The novel coronavirus disease, named COVID-19, emerged in China in December 2019, and has rapidly spread around the world. It is clearly urgent to fight COVID-19 at global scale. The development of methods for identifying drug uses based on phenotypic data can improve the efficiency of drug development. However, there are still many difficulties in identifying drug applications based on cell picture data. This work reported one state-of-the-art machine learning method to identify drug uses based on the cell image features of 1024 drugs generated in the LINCS program. Because the multi-dimensional features of the image are affected by non-experimental factors, the characteristics of similar drugs vary greatly, and the current sample number is not enough to use deep learning and other methods are used for learning optimization.
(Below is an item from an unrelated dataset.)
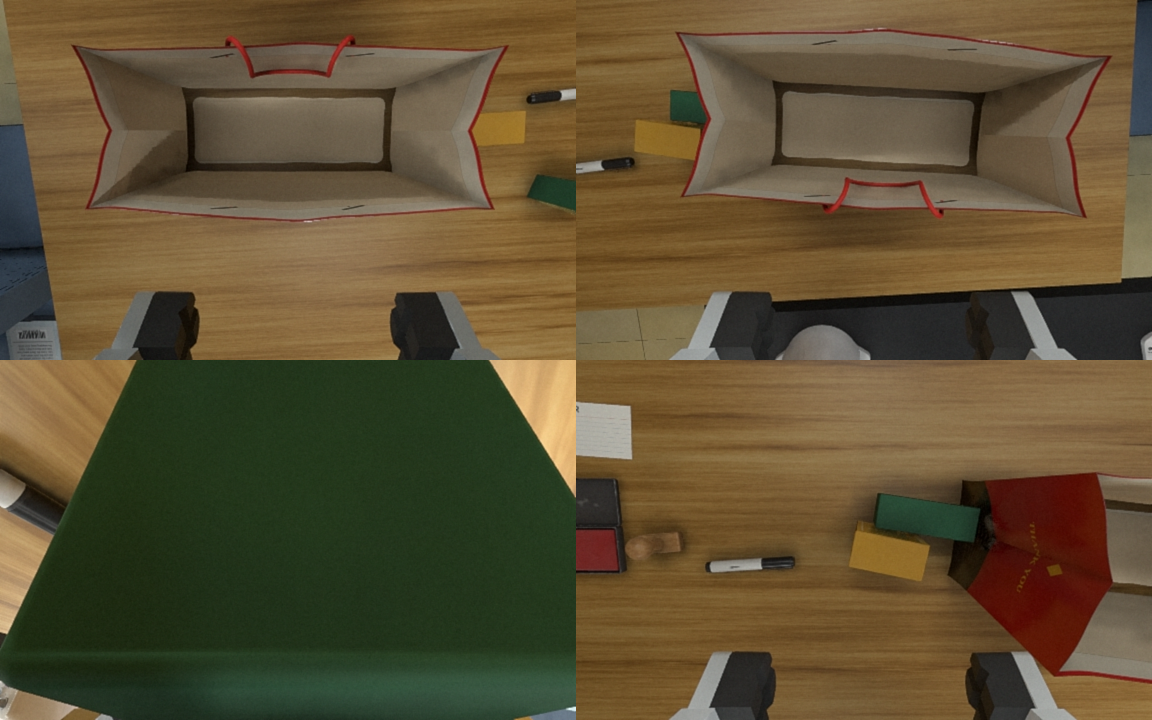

As a consequence, this study is based on the supervised ITML algorithm to convert the characteristics of drugs. The results show that the characteristics of ITML conversion are more conducive to the recognition of drug functions. The analysis of feature conversion shows that different features play important roles in identifying different drug functions. For the current COVID-19, Chloroquine and Hydroxychloroquine achieve antiviral effects by inhibiting endocytosis, etc., and were classified to the same community. And Clomiphene in the same community inibited the entry of Ebola Virus, indicated a similar MoAs that could be reflected by cell image.